Gift of Revelation’s Author Explains his Penchant for Spirituality and how he Overcame Challenges to Produce a Popular Line of Religious Fiction
by Robert Fleming
Published: Sunday, February 1, 2015

Robert FlemingQ. Where have you been after you dropped out of the current writing scene?

A. Following a severe life-threatening illness, I laid on the ropes, rested, and healed for a time, but I still wrote short fiction, reviews, and magazine articles. I had to retool my thinking, refashion my writing skills, build up my endurance. At first, my writing was only passable, but I kept at it. Only now, I can finally get back out there. I’m blessed to be here.

Q. Was this the period where you learned to trust God?

A. Well no, I was raised in the church. Still, I lost my way until my illness and recovery. As one of the doctors said to me at the time, you’ve got a gift, another chance. I took my opportunity and ran with it. I re-welcomed God into my life.

Q. How did you come up with the idea of the Gift series?

A. In my darkest hour, I felt as if prayer wasn’t working for me.

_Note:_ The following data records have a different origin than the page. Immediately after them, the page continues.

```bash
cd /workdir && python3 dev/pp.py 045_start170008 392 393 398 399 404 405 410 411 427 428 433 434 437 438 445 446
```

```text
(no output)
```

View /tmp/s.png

I think most folks can identify with that. I thought God wasn’t picking up the phone to answer me. The Gift series came to me when I was very sick. At the hospital, I remember a man telling me that he’d lost everything, his wife and his children, and his cushy job, due to bad choices. But he said he still believed in God and His mercy. From his experiences, I discovered the story of Reverend Clint Winwood, a holy man marked by unspeakable tragedy, in the novel, Gift of Faith.

Q. Gift of Revelation is the third in the acclaimed series. How did you settle on Sudan as the locale for the reverend’s new adventure?

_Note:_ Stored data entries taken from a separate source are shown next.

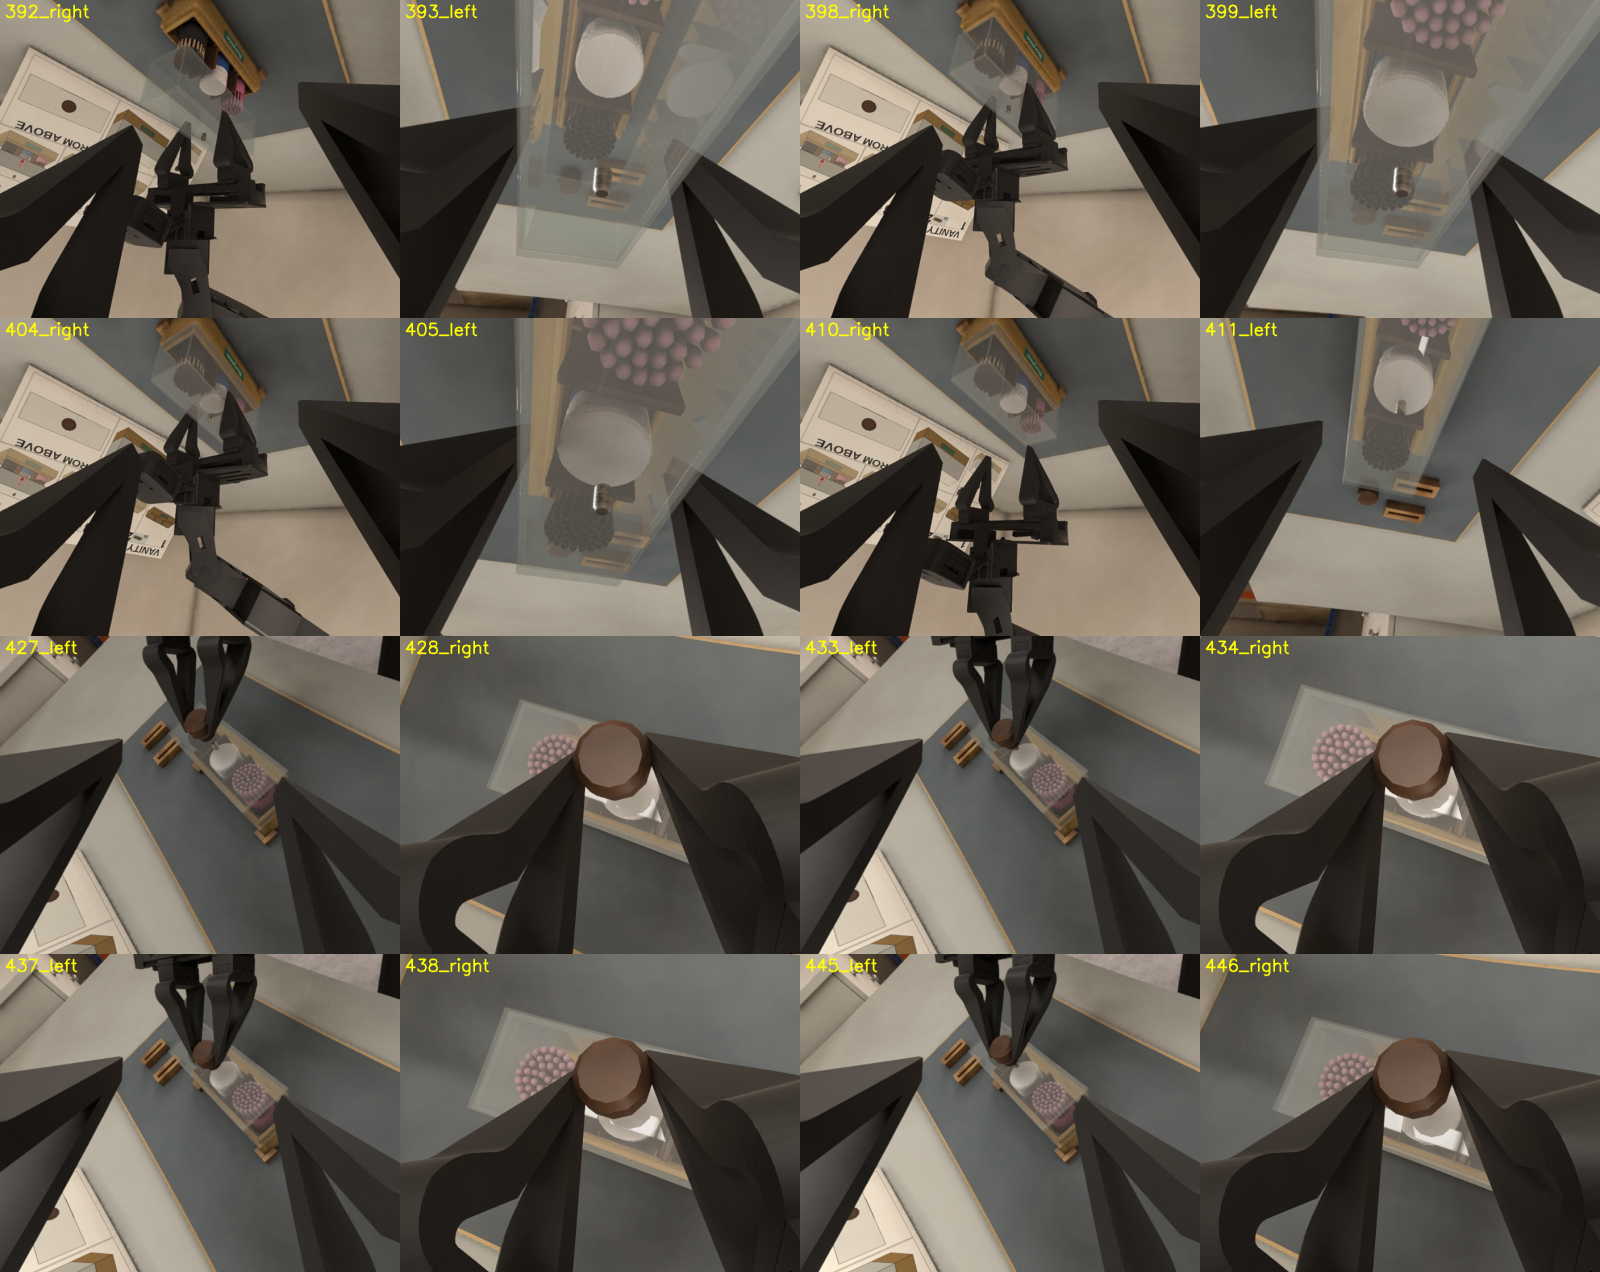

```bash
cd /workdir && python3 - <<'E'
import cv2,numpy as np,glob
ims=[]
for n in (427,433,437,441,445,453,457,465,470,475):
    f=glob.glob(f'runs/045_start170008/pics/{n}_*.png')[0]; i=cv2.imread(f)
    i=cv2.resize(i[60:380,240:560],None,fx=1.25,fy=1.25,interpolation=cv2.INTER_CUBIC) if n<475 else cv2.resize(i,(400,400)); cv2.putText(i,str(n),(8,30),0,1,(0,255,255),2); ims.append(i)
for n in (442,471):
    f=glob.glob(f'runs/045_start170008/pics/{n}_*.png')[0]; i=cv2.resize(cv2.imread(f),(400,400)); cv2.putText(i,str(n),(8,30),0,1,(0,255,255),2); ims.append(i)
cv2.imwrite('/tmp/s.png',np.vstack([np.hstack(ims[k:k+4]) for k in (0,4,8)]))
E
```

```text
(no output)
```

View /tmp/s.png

A. Although the Ebola epidemic is everywhere in the news, it was the humanitarian crisis in Sudan that caught my attention some time ago, with its mindless violence, disease. famine, and countless refugees. Writing Reverend Clint and his beloved, Addie, into this hell was relatively easy. One of my African friends said me that black Americans know very little of what goes on in their motherland and that was true. I’m still learning. Also, it made sense after my last novel where the pastor and Addie had confronted the evil rednecks and greedy planters in Alabama in their support of black farmers in Gift of Truth. Gift of Revelation focuses on the prickly theme of religious prosecution and intolerance today in Africa, most notably Sudan.

Q. What are you working on now?

A. I’m a writer so I write. I’m finishing up a novel about the complexities and complications of sexual and racial politics. Also, I’m in talks with a publisher about a non-fiction book on the flaws and consequences of trial by jury and plea bargaining. You know, reporting and researching always give me great joy. I can’t wait to get back on there on the writing circuit.